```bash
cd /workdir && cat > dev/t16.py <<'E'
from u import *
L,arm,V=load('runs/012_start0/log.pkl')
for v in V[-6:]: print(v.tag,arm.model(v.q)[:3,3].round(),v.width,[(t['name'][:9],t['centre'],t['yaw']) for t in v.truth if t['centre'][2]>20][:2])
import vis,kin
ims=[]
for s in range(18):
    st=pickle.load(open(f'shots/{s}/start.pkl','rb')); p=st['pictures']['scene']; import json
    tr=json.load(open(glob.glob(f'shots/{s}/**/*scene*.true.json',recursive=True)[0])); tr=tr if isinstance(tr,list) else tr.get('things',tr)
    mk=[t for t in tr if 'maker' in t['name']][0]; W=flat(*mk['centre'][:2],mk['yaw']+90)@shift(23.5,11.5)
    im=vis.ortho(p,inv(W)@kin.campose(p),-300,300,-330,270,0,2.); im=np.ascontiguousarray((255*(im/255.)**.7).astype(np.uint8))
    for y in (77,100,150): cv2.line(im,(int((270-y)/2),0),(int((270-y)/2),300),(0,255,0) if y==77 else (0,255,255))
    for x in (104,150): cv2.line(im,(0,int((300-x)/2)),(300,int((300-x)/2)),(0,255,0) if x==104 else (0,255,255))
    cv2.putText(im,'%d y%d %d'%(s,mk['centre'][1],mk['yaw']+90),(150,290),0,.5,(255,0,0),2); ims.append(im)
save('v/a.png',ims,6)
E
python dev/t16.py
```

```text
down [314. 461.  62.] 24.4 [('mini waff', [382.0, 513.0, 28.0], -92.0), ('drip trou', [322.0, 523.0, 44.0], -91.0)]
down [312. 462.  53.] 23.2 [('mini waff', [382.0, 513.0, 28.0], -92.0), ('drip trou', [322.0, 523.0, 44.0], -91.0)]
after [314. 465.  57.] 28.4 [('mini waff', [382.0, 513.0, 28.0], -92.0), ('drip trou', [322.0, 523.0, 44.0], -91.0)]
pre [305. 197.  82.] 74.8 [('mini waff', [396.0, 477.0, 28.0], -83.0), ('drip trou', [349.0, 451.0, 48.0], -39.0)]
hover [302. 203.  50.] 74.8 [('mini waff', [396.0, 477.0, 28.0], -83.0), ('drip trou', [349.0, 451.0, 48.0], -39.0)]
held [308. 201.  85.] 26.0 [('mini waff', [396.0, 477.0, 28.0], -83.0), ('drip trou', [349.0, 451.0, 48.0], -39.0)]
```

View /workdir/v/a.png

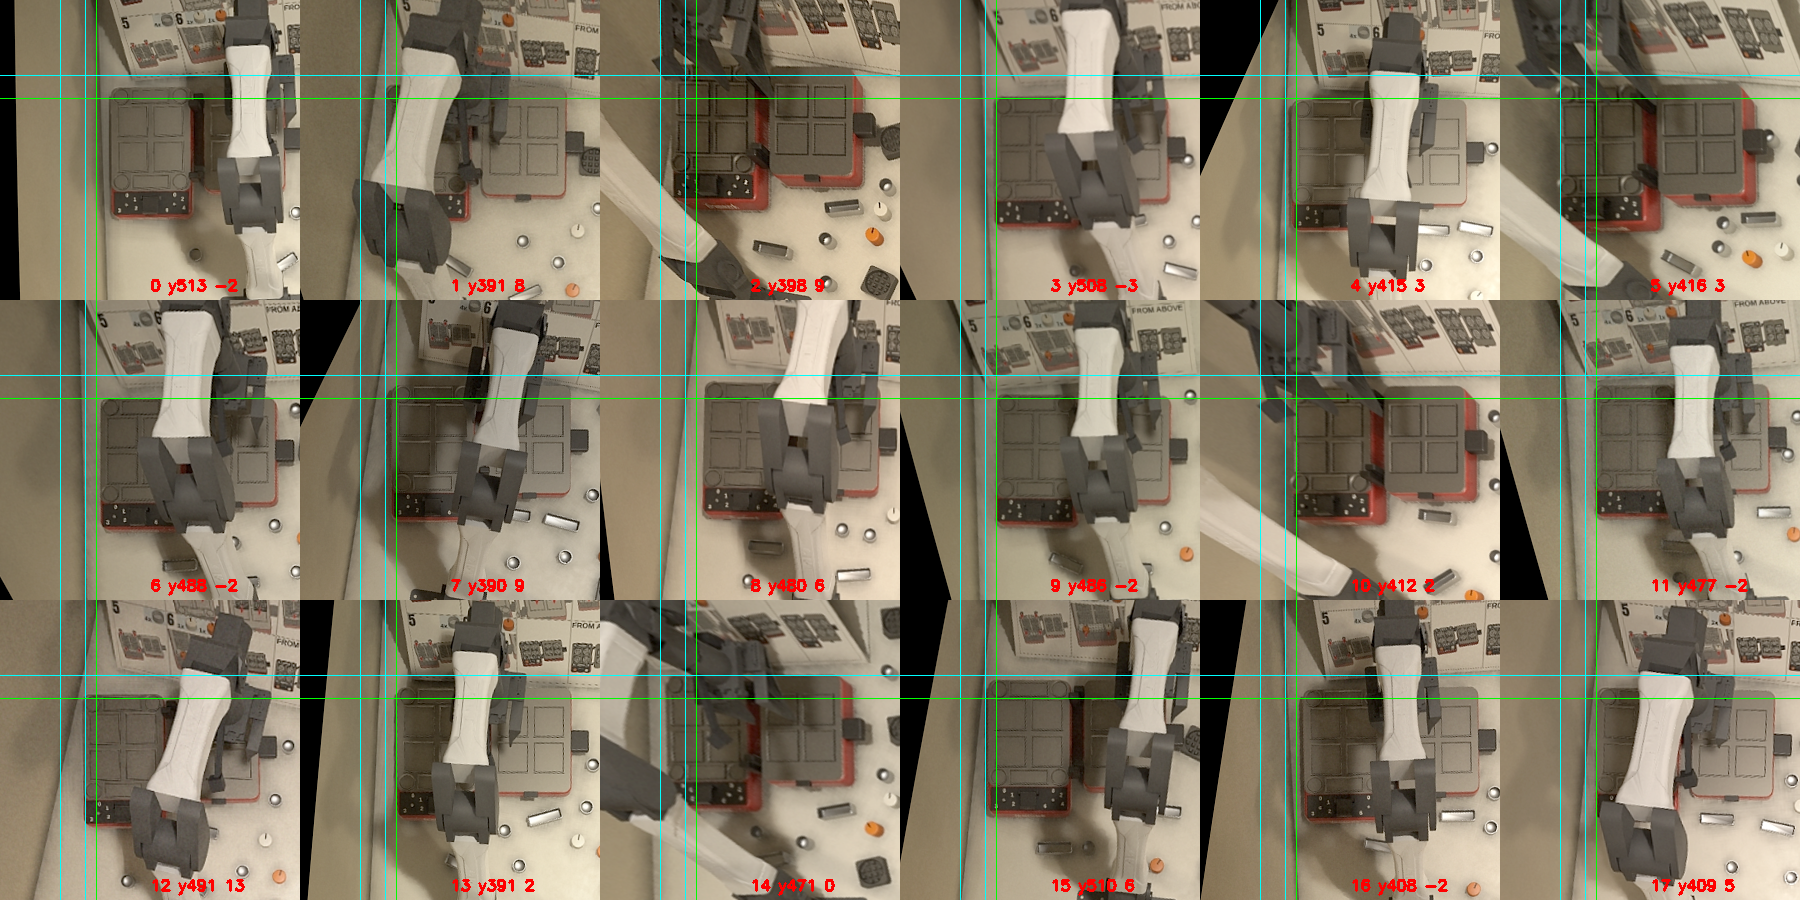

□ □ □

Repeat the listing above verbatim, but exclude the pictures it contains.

```bash
cd /workdir && cat > dev/t16.py <<'E'
from u import *
L,arm,V=load('runs/012_start0/log.pkl')
for v in V[-6:]: print(v.tag,arm.model(v.q)[:3,3].round(),v.width,[(t['name'][:9],t['centre'],t['yaw']) for t in v.truth if t['centre'][2]>20][:2])
import vis,kin
ims=[]
for s in range(18):
    st=pickle.load(open(f'shots/{s}/start.pkl','rb')); p=st['pictures']['scene']; import json
    tr=json.load(open(glob.glob(f'shots/{s}/**/*scene*.true.json',recursive=True)[0])); tr=tr if isinstance(tr,list) else tr.get('things',tr)
    mk=[t for t in tr if 'maker' in t['name']][0]; W=flat(*mk['centre'][:2],mk['yaw']+90)@shift(23.5,11.5)
    im=vis.ortho(p,inv(W)@kin.campose(p),-300,300,-330,270,0,2.); im=np.ascontiguousarray((255*(im/255.)**.7).astype(np.uint8))
    for y in (77,100,150): cv2.line(im,(int((270-y)/2),0),(int((270-y)/2),300),(0,255,0) if y==77 else (0,255,255))
    for x in (104,150): cv2.line(im,(0,int((300-x)/2)),(300,int((300-x)/2)),(0,255,0) if x==104 else (0,255,255))
    cv2.putText(im,'%d y%d %d'%(s,mk['centre'][1],mk['yaw']+90),(150,290),0,.5,(255,0,0),2); ims.append(im)
save('v/a.png',ims,6)
E
python dev/t16.py
```

```text
down [314. 461.  62.] 24.4 [('mini waff', [382.0, 513.0, 28.0], -92.0), ('drip trou', [322.0, 523.0, 44.0], -91.0)]
down [312. 462.  53.] 23.2 [('mini waff', [382.0, 513.0, 28.0], -92.0), ('drip trou', [322.0, 523.0, 44.0], -91.0)]
after [314. 465.  57.] 28.4 [('mini waff', [382.0, 513.0, 28.0], -92.0), ('drip trou', [322.0, 523.0, 44.0], -91.0)]
pre [305. 197.  82.] 74.8 [('mini waff', [396.0, 477.0, 28.0], -83.0), ('drip trou', [349.0, 451.0, 48.0], -39.0)]
hover [302. 203.  50.] 74.8 [('mini waff', [396.0, 477.0, 28.0], -83.0), ('drip trou', [349.0, 451.0, 48.0], -39.0)]
held [308. 201.  85.] 26.0 [('mini waff', [396.0, 477.0, 28.0], -83.0), ('drip trou', [349.0, 451.0, 48.0], -39.0)]
```

View /workdir/v/a.png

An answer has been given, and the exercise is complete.